Jane looks up. “We had the chance to destroy bamboo, grandfather?”

“When I was just a young boy,” says grandfather. “They were at war: pandas and men. Fierce was the battle. Men had guns and brains. Pandas had spots.”

“I’d think that guns and brains would win. Like tanks against cavalry.”

“It depends,” grandfather says. “If you pit a shoddy tank against the finest cavalry of the Mongols, the tank will lose! It was like that, with the war of pandas and men. The pandas’ spots were the pinnacle of millennia of evolution. Guns were still new, and men were stuck with inferior human brains.”

Martin glances up halfway. “Thank God we have portable alien space brains now.”

“In the end,” grandfather says, caressing his Sony Lobeman, “we defeated them, and drove them back. But the namby-pamby environmentalist goons refused to let us kill them all. So the pandas survived. The bamboo survived. Everybody got to live.”

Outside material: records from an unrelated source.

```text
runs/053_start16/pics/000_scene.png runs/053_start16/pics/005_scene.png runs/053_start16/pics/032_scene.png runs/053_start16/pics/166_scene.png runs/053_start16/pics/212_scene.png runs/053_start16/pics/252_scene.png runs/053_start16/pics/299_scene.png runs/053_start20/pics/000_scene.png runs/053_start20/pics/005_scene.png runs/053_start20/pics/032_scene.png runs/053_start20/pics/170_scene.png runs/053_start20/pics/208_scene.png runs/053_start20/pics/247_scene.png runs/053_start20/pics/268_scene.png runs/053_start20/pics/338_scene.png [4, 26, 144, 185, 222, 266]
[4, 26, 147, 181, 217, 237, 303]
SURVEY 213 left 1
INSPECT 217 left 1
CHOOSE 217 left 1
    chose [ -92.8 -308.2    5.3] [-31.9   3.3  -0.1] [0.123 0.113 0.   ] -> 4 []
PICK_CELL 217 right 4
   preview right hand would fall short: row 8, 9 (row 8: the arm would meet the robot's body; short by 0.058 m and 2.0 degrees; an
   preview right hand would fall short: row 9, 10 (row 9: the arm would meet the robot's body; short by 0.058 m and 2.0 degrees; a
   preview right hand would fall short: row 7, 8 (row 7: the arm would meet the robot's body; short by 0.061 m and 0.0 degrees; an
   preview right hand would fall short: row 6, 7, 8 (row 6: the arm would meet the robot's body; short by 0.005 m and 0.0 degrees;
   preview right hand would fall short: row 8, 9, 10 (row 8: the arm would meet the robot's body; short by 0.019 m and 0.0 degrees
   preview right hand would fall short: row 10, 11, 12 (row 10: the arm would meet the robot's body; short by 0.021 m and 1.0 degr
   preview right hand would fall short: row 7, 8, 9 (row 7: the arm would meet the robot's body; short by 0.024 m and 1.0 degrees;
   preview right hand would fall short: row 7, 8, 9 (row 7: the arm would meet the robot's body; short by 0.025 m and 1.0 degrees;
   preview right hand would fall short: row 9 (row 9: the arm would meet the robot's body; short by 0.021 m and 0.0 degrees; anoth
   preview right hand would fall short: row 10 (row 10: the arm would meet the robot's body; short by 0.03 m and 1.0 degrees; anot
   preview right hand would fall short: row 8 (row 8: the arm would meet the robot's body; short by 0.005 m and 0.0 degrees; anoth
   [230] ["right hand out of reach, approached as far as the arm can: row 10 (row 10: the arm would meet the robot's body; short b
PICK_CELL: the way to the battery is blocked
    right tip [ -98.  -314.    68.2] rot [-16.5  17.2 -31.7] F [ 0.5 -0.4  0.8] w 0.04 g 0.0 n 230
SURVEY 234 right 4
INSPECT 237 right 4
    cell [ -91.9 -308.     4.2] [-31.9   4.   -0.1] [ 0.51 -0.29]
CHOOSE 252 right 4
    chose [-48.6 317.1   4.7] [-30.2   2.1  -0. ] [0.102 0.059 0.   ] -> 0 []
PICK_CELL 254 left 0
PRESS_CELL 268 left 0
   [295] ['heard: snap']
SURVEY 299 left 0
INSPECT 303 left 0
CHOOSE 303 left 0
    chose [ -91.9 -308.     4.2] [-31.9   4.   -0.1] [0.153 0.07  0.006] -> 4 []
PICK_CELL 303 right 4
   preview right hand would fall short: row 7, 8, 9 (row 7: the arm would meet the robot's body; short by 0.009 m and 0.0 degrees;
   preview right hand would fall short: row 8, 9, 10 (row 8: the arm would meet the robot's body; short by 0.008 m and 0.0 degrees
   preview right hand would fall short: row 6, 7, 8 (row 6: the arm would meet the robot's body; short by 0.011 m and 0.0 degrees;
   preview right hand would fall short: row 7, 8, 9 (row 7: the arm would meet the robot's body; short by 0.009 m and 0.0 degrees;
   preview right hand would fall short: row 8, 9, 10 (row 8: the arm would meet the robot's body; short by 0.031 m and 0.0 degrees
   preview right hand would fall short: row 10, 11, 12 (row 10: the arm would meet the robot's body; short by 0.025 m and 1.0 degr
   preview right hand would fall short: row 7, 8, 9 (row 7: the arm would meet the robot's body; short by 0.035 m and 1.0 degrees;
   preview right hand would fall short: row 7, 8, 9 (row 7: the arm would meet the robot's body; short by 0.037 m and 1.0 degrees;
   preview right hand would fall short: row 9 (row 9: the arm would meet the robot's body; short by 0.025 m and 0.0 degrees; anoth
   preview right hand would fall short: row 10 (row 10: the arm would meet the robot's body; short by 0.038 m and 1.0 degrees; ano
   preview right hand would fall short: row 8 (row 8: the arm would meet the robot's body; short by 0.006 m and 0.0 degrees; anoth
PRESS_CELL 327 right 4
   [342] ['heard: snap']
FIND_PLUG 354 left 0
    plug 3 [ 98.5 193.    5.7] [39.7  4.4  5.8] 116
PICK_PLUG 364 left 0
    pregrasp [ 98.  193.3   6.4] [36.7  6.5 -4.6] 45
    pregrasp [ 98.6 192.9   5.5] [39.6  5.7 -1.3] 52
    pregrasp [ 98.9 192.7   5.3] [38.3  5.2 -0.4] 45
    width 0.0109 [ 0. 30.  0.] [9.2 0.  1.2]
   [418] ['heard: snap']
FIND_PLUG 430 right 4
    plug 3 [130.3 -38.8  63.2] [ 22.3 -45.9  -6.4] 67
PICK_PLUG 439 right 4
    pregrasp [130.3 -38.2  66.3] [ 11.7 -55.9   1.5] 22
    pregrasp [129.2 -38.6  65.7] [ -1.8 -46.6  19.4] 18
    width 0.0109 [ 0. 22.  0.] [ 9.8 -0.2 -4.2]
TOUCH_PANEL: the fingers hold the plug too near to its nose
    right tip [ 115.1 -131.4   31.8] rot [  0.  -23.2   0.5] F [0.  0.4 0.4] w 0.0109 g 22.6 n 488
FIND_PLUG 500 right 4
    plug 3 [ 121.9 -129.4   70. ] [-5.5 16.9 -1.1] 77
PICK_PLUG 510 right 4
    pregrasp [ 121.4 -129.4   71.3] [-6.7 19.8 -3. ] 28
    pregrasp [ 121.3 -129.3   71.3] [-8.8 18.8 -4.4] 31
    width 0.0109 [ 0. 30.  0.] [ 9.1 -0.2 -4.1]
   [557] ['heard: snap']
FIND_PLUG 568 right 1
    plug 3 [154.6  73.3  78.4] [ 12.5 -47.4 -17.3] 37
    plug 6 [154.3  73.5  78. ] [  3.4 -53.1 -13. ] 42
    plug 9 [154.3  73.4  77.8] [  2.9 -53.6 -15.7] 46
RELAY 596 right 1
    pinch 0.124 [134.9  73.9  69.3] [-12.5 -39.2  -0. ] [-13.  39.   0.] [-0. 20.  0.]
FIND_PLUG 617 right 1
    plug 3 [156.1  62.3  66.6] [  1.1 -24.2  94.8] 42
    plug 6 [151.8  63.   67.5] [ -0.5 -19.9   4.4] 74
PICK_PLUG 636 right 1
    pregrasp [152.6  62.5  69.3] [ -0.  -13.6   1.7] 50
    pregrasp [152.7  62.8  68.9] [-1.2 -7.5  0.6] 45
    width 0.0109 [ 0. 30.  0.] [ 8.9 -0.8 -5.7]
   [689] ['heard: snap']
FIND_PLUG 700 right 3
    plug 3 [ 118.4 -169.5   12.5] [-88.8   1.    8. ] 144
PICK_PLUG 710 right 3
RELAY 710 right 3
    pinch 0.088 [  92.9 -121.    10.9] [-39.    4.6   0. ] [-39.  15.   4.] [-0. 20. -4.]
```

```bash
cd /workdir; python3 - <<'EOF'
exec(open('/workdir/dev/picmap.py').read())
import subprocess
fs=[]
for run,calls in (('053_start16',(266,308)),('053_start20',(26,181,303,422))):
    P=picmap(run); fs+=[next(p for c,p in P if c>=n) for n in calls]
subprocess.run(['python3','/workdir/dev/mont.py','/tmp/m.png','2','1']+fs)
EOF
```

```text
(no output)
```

“That’s too bad,” Jane says. She pats grandfather reassuringly on the knee. “We’ll burn it all someday! You’ll see!”

“You don’t even know why we’d want to destroy it,” grandfather says, grumpily. “You’re just humoring an old man.”

“Supporting!” Jane clarifies. She mimes the word appearing in the air and underlines it with her hand.

“It’s because of its second stage,” grandfather says. “Everything has a second stage, you know. People become old people, or gods. Caterpillars become old caterpillars, or butterflies. Governments become despotisms.”

I’m going to become a civil engineer,” Jane says. “And Martin’s going to be my assistant!”

“Am not,” Martin says. He underlines the word ‘not’ with his hand.

“He’s embarrassed about being a secretary,” Jane confides.

“I’m going to be the forge that remakes the world,” Martin says. “Also, I kind of want to work for Sony.”

“They don’t want mutant War Aibos,” Jane says.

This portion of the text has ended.